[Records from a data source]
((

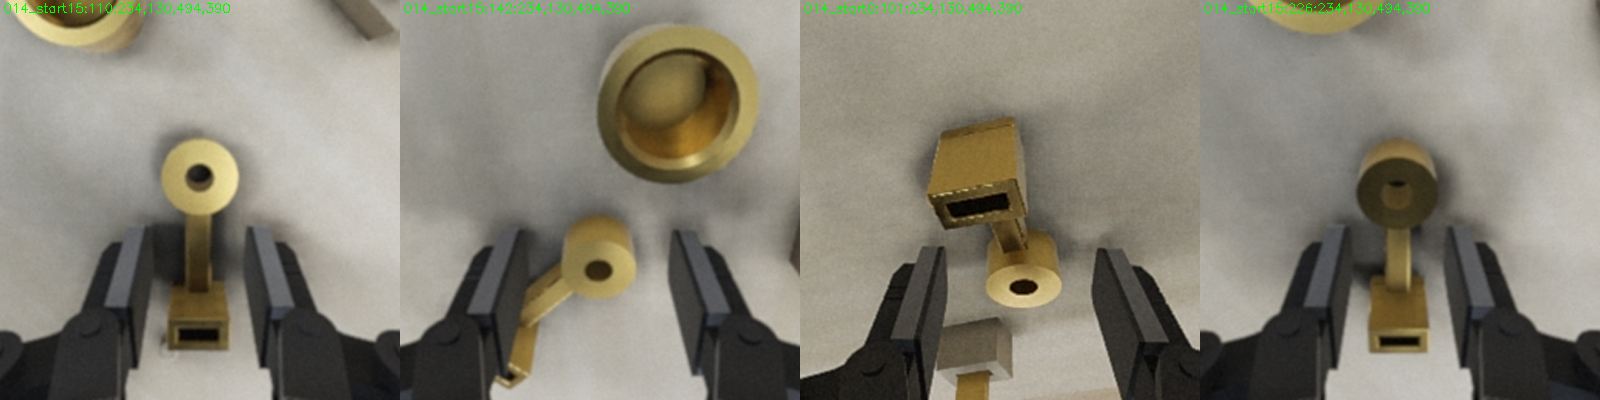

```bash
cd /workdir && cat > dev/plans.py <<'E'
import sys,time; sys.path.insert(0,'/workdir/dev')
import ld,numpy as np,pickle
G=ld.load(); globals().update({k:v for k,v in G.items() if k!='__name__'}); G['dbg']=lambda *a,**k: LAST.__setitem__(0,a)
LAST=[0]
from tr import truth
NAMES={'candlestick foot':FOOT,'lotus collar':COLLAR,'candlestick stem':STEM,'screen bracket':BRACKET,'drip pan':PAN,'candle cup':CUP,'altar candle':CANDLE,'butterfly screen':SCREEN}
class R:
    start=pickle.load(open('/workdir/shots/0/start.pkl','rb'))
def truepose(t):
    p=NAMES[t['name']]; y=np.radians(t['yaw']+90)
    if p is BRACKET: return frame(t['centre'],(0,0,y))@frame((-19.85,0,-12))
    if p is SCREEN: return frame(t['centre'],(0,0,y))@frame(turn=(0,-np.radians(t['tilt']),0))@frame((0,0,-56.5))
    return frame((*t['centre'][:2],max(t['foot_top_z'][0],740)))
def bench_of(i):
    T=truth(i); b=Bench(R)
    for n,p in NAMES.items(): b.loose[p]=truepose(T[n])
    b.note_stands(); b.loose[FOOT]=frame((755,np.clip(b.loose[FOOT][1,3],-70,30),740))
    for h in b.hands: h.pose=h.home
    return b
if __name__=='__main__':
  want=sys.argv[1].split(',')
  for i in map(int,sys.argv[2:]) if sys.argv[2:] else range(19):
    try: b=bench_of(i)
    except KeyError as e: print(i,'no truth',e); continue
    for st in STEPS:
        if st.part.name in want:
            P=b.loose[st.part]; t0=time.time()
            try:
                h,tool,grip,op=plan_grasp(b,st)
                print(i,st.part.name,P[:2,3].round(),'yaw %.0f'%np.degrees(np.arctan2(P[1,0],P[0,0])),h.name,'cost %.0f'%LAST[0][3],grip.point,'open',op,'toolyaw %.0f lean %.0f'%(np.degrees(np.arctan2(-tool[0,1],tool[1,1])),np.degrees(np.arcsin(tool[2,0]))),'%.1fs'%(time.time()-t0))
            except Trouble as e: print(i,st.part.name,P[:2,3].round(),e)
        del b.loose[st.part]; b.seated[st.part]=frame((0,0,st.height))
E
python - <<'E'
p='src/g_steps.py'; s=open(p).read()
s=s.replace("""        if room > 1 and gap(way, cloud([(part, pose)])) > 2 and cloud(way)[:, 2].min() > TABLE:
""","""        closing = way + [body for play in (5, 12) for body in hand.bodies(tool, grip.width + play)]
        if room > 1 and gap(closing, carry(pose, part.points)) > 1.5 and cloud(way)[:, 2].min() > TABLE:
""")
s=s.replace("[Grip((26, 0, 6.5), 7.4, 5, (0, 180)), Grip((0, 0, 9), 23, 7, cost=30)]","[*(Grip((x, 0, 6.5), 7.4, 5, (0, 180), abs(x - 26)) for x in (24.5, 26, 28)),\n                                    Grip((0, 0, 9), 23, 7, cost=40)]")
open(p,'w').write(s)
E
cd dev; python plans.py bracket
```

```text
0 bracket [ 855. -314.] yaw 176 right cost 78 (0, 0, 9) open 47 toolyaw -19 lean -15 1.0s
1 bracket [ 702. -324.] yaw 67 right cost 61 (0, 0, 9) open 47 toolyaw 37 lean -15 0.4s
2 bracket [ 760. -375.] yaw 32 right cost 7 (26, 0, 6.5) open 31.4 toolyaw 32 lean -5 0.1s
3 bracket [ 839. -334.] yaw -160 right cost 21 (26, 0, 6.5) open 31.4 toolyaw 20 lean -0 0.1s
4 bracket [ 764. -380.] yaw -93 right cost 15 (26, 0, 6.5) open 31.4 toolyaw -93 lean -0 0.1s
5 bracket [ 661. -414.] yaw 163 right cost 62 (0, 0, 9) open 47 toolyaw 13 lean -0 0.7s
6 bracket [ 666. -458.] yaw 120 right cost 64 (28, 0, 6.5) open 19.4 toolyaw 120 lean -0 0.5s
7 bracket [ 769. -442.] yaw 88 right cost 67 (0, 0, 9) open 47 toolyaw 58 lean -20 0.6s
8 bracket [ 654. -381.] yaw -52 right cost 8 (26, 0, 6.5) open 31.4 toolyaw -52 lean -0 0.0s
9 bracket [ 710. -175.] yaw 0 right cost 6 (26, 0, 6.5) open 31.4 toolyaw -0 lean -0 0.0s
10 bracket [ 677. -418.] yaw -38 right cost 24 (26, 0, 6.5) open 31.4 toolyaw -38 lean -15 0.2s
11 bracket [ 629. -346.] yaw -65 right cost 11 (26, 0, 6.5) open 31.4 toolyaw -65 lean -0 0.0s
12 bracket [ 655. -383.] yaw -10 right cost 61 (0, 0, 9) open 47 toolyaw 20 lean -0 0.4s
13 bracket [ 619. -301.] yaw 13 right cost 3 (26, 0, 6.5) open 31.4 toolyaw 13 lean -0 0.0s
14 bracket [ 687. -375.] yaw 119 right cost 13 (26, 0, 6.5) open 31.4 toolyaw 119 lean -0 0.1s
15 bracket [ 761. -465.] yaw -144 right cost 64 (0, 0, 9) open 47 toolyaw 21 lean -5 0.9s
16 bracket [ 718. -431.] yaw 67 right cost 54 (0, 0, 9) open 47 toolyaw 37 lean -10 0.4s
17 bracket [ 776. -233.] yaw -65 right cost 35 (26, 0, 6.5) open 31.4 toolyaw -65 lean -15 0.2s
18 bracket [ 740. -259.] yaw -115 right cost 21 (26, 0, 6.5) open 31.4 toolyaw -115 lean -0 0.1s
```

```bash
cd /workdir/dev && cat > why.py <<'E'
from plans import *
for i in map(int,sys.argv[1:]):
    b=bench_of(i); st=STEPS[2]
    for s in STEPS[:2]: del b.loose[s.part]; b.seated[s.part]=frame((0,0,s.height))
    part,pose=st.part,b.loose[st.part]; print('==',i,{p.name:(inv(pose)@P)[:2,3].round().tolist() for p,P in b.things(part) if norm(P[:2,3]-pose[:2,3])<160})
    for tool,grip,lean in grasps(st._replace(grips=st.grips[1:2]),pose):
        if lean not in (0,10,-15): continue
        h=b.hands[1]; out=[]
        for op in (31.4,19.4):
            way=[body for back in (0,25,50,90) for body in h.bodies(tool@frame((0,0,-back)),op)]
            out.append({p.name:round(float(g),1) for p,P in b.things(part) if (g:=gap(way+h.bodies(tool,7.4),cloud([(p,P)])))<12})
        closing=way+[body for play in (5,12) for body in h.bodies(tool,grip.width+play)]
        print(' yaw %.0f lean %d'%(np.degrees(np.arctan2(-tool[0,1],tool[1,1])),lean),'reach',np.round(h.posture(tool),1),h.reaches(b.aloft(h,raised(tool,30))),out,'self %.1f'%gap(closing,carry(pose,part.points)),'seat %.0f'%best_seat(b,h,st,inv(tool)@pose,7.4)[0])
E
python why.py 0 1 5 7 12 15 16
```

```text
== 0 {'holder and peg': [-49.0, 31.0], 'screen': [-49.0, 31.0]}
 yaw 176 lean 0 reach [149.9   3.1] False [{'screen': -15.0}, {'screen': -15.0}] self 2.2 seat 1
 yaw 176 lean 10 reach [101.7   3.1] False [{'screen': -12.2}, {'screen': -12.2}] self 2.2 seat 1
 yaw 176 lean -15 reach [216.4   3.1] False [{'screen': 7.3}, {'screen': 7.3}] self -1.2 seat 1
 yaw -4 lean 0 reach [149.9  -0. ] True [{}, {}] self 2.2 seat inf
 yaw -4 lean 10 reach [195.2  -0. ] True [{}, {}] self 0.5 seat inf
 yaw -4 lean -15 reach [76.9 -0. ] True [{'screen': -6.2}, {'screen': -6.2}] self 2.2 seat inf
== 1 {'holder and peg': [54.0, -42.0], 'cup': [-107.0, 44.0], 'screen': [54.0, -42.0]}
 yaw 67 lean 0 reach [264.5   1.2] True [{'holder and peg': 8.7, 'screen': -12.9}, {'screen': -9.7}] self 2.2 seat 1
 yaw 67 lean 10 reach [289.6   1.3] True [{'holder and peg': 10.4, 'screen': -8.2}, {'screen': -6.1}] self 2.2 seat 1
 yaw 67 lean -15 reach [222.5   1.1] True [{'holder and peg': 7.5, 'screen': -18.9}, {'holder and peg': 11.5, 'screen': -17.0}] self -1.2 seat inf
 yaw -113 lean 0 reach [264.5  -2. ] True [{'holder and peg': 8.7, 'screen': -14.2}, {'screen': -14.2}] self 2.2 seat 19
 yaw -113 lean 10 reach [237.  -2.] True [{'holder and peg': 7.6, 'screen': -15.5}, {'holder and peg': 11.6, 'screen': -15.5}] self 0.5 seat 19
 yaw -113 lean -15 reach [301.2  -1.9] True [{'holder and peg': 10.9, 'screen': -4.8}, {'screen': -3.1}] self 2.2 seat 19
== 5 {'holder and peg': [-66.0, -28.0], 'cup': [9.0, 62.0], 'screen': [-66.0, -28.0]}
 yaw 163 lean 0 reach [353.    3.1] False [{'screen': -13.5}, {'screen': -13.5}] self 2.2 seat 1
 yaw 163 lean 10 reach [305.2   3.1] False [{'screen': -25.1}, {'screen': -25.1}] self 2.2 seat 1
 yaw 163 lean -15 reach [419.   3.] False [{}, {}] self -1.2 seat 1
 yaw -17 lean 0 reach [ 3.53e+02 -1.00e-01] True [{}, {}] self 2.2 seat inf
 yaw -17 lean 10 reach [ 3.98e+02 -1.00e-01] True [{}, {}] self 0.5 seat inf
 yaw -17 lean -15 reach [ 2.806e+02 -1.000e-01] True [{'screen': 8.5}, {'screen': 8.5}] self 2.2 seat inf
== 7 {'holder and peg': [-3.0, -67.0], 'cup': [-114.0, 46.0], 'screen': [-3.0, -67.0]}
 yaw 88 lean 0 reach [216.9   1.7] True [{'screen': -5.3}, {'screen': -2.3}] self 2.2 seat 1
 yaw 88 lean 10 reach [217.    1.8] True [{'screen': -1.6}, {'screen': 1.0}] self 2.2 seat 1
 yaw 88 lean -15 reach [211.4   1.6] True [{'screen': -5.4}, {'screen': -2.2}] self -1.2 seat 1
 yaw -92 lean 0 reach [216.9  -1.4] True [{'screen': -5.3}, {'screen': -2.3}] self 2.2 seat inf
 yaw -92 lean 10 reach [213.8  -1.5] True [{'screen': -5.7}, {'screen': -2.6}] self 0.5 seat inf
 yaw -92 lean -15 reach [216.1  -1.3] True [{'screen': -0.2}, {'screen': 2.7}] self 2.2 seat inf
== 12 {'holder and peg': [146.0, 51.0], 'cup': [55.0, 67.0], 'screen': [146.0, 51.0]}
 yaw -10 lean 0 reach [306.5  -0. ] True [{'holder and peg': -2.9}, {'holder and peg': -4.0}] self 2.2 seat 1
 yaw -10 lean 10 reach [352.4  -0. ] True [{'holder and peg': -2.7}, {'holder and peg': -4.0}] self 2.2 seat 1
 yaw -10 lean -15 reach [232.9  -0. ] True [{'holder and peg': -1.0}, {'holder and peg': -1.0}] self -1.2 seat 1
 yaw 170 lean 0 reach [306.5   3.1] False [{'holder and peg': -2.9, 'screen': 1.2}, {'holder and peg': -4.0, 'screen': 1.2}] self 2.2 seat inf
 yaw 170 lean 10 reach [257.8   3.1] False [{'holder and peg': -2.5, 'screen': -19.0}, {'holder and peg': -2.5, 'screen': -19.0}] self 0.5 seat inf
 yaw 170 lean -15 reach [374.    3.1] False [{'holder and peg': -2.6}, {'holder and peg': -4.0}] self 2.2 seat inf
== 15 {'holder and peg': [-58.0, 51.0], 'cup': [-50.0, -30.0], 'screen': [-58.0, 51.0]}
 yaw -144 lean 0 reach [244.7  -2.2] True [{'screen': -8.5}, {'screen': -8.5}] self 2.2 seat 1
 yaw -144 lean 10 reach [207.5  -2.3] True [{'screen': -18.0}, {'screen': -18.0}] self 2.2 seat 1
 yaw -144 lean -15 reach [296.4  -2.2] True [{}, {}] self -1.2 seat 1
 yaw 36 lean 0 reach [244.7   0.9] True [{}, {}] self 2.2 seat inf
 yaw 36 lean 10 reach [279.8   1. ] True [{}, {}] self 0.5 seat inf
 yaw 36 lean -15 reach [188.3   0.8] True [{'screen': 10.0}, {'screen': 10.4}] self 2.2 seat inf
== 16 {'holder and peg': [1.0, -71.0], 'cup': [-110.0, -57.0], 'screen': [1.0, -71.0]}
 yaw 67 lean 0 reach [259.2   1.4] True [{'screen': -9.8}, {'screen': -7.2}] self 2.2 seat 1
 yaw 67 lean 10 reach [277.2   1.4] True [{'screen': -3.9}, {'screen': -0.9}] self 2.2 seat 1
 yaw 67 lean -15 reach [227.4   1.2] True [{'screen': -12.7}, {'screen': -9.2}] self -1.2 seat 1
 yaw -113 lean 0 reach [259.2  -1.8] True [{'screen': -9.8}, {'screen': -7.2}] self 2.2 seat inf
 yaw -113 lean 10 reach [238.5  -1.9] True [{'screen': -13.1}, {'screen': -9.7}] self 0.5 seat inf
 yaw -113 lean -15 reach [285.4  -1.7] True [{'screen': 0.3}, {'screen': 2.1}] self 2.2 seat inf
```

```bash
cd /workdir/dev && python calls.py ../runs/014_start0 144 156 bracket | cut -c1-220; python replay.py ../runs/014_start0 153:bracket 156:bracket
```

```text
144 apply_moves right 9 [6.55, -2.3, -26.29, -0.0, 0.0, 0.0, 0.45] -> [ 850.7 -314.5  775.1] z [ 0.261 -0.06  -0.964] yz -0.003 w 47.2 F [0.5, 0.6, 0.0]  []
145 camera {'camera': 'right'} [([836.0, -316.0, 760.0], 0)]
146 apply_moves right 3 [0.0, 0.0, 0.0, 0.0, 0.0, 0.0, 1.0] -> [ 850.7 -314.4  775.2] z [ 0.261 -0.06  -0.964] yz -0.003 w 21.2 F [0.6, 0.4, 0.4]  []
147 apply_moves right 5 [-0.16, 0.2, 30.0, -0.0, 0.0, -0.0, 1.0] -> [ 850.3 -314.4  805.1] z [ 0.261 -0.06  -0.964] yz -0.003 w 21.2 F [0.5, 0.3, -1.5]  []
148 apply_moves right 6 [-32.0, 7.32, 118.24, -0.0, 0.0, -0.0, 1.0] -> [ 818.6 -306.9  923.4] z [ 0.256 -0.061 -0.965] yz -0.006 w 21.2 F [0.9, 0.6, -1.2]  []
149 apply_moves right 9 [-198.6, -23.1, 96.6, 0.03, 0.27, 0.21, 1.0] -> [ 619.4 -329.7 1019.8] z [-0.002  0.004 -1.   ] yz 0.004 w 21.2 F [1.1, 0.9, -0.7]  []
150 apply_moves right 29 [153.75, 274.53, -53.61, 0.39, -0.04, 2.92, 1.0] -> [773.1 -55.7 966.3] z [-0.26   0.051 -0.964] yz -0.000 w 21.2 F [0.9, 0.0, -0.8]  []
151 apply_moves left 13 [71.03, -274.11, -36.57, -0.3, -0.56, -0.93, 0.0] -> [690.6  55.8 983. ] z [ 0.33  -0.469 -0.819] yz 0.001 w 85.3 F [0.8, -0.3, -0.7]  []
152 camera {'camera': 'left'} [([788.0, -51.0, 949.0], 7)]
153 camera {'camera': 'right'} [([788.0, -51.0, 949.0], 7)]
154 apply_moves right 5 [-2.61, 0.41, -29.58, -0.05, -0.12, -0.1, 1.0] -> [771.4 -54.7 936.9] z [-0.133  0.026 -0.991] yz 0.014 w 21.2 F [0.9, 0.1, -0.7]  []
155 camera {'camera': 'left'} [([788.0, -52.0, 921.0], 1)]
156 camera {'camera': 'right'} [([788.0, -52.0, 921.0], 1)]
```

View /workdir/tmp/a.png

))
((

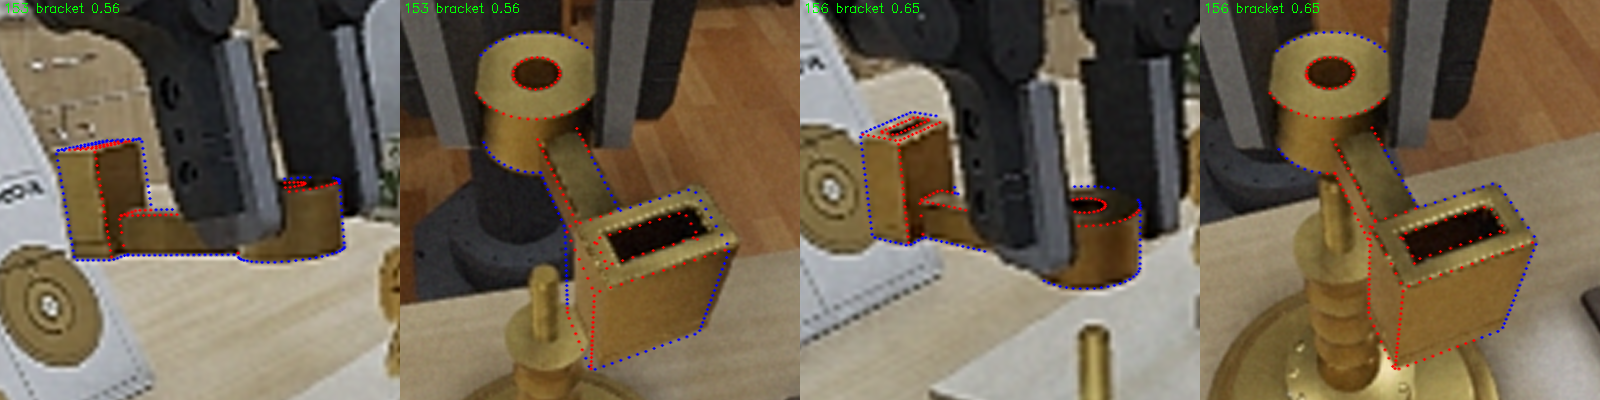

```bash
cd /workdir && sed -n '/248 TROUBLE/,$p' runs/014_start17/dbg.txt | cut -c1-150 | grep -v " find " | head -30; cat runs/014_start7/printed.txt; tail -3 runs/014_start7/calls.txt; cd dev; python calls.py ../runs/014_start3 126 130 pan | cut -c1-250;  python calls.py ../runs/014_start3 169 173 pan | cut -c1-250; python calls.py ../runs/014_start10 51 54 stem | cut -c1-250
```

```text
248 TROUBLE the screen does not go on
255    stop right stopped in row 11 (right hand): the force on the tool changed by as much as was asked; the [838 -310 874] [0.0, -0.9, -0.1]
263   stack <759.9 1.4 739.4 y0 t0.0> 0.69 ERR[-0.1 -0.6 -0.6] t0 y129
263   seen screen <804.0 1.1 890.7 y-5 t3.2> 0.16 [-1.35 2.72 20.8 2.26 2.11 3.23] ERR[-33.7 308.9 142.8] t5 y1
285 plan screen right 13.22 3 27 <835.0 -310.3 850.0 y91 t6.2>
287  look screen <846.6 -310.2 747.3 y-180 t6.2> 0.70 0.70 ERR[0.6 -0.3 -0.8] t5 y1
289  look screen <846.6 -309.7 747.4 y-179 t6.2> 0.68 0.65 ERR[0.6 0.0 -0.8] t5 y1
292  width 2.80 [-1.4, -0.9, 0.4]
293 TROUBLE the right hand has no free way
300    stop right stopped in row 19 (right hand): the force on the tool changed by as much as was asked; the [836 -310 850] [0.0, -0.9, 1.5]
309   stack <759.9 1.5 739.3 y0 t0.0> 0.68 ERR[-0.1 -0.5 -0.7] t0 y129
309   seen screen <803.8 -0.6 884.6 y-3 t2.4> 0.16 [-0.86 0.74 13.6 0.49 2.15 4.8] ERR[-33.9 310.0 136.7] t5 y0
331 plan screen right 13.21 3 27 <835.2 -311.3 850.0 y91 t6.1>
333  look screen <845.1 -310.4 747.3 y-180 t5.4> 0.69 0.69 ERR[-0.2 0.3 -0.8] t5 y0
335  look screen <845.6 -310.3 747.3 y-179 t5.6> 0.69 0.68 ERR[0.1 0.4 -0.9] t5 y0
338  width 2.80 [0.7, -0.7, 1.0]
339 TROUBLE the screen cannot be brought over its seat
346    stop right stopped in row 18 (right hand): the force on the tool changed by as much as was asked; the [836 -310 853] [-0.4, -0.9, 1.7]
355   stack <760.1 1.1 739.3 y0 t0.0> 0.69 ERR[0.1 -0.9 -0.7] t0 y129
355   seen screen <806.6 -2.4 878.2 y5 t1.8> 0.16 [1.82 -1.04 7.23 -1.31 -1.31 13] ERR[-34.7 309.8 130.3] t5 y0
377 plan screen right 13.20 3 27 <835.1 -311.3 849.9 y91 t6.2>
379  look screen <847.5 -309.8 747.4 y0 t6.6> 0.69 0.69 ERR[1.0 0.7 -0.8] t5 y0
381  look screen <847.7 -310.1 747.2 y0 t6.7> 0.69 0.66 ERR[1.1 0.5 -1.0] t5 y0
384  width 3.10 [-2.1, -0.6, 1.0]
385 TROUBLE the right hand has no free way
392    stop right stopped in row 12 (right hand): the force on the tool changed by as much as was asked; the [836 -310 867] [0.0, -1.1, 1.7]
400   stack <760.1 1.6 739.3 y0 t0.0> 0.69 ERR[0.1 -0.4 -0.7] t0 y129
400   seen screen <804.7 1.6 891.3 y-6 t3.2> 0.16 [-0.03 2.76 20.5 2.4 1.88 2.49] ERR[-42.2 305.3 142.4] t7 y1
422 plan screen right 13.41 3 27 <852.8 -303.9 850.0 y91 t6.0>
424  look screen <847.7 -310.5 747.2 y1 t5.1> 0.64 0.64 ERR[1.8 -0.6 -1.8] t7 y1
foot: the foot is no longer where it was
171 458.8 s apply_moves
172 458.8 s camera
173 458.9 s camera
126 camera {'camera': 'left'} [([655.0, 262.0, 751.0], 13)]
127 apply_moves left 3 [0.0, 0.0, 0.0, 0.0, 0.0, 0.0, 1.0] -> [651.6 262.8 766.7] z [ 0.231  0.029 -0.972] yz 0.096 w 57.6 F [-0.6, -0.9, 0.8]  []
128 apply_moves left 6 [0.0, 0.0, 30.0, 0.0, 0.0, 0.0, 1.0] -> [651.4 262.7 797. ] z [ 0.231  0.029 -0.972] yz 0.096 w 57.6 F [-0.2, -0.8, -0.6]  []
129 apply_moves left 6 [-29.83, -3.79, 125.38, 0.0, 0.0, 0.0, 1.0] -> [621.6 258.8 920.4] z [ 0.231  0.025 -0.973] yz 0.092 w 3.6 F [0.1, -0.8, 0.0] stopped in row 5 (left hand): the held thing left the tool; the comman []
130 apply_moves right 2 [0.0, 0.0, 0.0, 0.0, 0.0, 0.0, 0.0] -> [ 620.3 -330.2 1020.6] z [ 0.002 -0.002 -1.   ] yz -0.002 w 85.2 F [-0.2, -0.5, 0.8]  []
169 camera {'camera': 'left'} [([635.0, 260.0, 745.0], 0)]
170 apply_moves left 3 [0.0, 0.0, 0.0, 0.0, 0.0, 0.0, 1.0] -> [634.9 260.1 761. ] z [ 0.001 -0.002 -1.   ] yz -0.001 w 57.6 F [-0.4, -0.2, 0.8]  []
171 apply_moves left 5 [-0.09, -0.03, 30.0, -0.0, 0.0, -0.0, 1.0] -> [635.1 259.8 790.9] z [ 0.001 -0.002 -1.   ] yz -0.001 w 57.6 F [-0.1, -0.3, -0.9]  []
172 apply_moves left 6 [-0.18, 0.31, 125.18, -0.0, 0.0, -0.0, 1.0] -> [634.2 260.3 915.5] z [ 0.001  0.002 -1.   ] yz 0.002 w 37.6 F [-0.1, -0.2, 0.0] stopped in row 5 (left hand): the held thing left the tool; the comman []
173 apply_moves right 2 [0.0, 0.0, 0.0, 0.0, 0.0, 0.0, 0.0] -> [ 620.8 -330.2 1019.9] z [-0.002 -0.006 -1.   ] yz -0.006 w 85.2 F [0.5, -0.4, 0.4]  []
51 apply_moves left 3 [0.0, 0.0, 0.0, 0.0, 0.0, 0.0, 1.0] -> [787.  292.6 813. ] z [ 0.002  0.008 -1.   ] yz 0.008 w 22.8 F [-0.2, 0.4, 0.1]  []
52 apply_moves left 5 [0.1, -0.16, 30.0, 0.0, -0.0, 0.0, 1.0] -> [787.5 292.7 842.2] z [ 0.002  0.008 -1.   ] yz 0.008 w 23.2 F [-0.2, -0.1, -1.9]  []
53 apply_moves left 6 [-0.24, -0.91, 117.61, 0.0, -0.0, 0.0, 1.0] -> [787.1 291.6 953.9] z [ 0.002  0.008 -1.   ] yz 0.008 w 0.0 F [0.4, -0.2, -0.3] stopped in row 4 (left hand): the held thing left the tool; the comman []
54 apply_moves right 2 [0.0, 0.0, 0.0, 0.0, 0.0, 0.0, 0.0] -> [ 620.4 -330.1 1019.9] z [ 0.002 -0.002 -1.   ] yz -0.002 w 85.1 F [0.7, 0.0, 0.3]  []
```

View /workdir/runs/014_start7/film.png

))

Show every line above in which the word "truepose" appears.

def truepose(t):
    for n,p in NAMES.items(): b.loose[p]=truepose(T[n])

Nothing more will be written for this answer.